The Handbook of Michigan Boating Laws and Responsibilities offers a comprehensive overview of watercraft rules and regulations including speed limits, hours of operation, rights of way, age restrictions, and other safety precautions.

Please be aware of these important safety regulations:

  • All Michigan inland lakes have a general speed limit of 55 MPH
  • Boats must stay 100 feet from shore, rafts, docks, buoys, and swimmers unless moving at a slow, no wake speed. Personal watercraft must remain 200 feet from these obstacles
  • All vessels must stay 200 feet from scuba divers and “diver under” flags
  • Boats must travel around the lake in a counter-clockwise manner, particularly when towing skiers, surfers, or tubers
  • Boats and jet skis require a “spotter” and a rearview mirror when towing a skier, surfer, or tuber
  • Sailboats, non-motorized watercraft, and boats towing skiers always have the right of way
boating on glen lake


Learn where to launch and moor your boat, what the buoys mean, and how you can help protect the lakes and river from invasive species. Refer to the Glen Lake Association’s “Be a Friend of Glen Lake” brochure below for important phone numbers, a map indicating mooring and public restroom locations, and an overview of important boating regulations.

We hope you enjoy your time boating on the water!


The public boat launch is located on the northeast shore of Little Glen Lake at 7075 W. Day Forest Road in Empire, Michigan. Boats up to 20-25 feet may be successfully launched there. Before launching your watercraft, boat wash operators will inspect and carefully rinse your boat to remove any invasive species, such as Eurasian Watermillfoil.

horizontal image of dock on water
boats mooring on glen lake


There are three public mooring areas for boaters:  the south shore of Big Glen under Inspiration Point; Old Settlers’ Park on the east shore of Big Glen Lake, and the Little Glen Picnic Area in the Sleeping Bear Dunes National Lakeshore. These three locations are indicated on the map in the Be a Friend of Glen Lake brochure. All other docks, rafts, and shorelines on the lakes are private property. In addition, mooring, anchoring, or otherwise loitering with a watercraft for extended periods of time is prohibited by Michigan law. 

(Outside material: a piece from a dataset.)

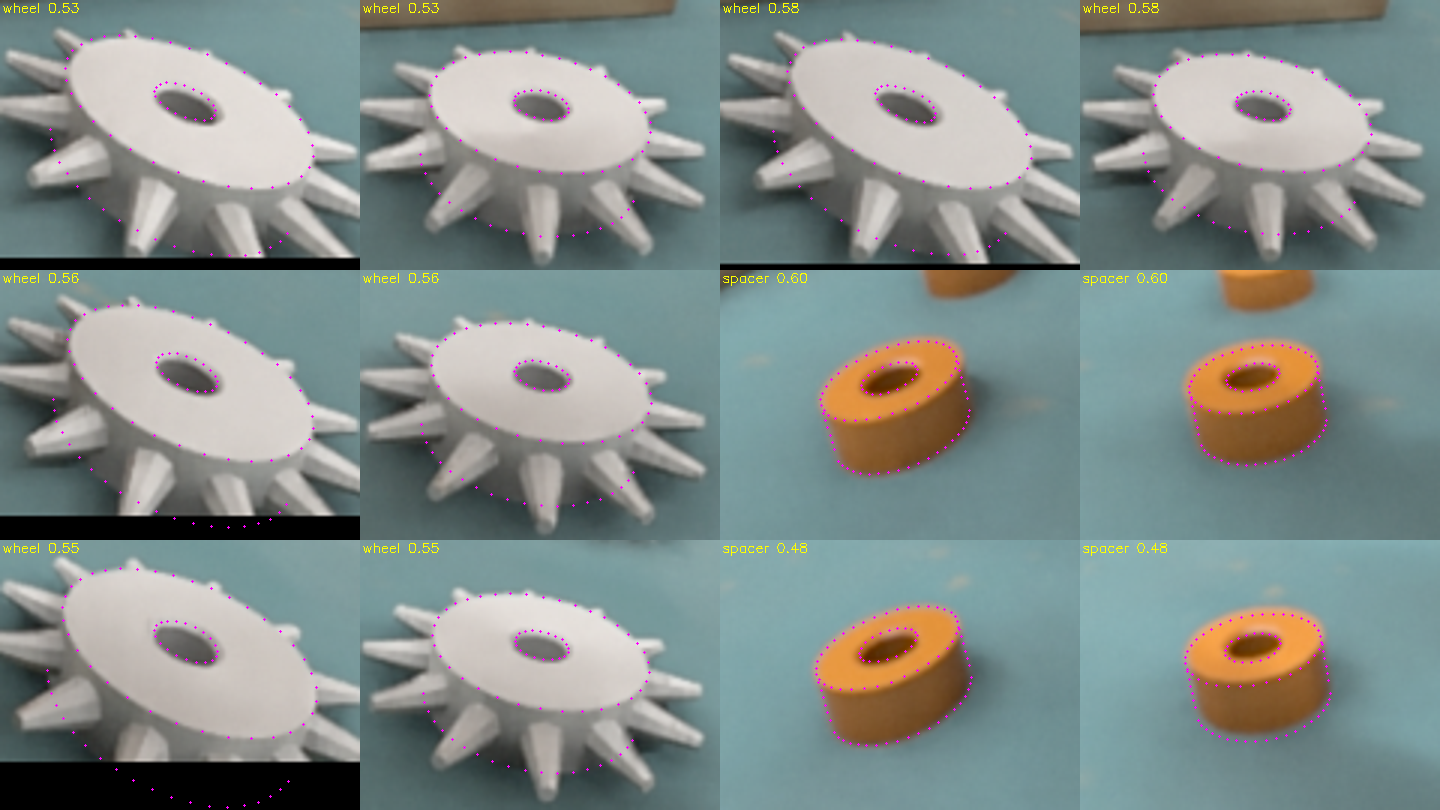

Warning buoys are deployed on both sides of the Narrows Bridge to indicate a “no wake” zone. By law, this zone extends 200 feet east and west of the bridge. In addition, buoys mark the channel leading to and from the Little Glen boat launch. The channel lies between the red and green buoys.


buoys on glen lake for boaters
horizontal image of dock on water


An invasive species’ principal means of movement from lake to lake is as a hitchhiker on a watercraft. Thankfully, Glen Lake remains largely free of invasive species due to the free boat wash service operated by the Glen Lake Association. Learn more about this important initiative below.

In addition, take care to not transfer water from another lake to Glen Lake—this includes water from bait buckets, scuba equipment, and even water skis.


Follow these steps to properly wash your own boat prior to launch!

  • Thoroughly wash and examine your watercraft
  • Briefly start your engine to blow all the water out of the cooling system before backing down to the ramp
  • Rinse and dry your boat to make sure all possible “hitchhikers” have been eliminated
  • If no rinse equipment is available, vigorously rub down your hull and exposed motor surfaces with a rough towel
  • Drain your boat’s live wells and dry them out
  • Never transfer drawn water from Lake Michigan or any other inland lake into Glen Lake—this includes bait buckets containing water from bait shops, water skis, and even scuba equipment
horizontal image of dock on water

what else can boaters do to protect the watershed?

Help keep the lakes and surrounding environment healthy by following these lake-friendly boating practices!

Follow “no wake” signs and buoys

No wake areas protect sensitive shorelines from erosion and the nesting and spawning areas of our wildlife. On Glen Lake, all watercraft must stay 100 feet from shore, rafts, docks, buoys, and swimmers unless moving at a slow, no-wake speed. Personal watercraft must remain 200 feet away from these obstacles unless operating at a no-wake speed.

Keep fuels, solvents, and detergents away from the lake.

Contrary to popular practice, dockside is not the ideal place to wash your boat. It’s ok to rinse your boat with lake water, but please do not wash it in the lake or use detergent which could rinse into the water. The same rule goes for paint jobs, varnishing and stripping—all of which require chemicals that are detrimental to water quality. In addition, fuels should always be stored and handled in an area where there will be no risk of spills into the lake water.

Relieve oneself before heading to the lake

If you intend to be on the lake for an extended period of time, then you should make contingency plans for toilet needs. State law prohibits relieving oneself in the lake, and any watercraft with toilet facilities must contain wastewater in a holding tank. On a similar note, bathing and washing hair in the lake with a bar of soap causes the same type of degradation in water quality as washing a boat with detergent.

Respect wildlife.

Unnecessarily disturbing wildlife causes them to burn energy for no purpose, can disrupt nesting and feeding patterns, and can harm the animals directly. Wildlife are already under tremendous pressure, so please give them room and respect their space.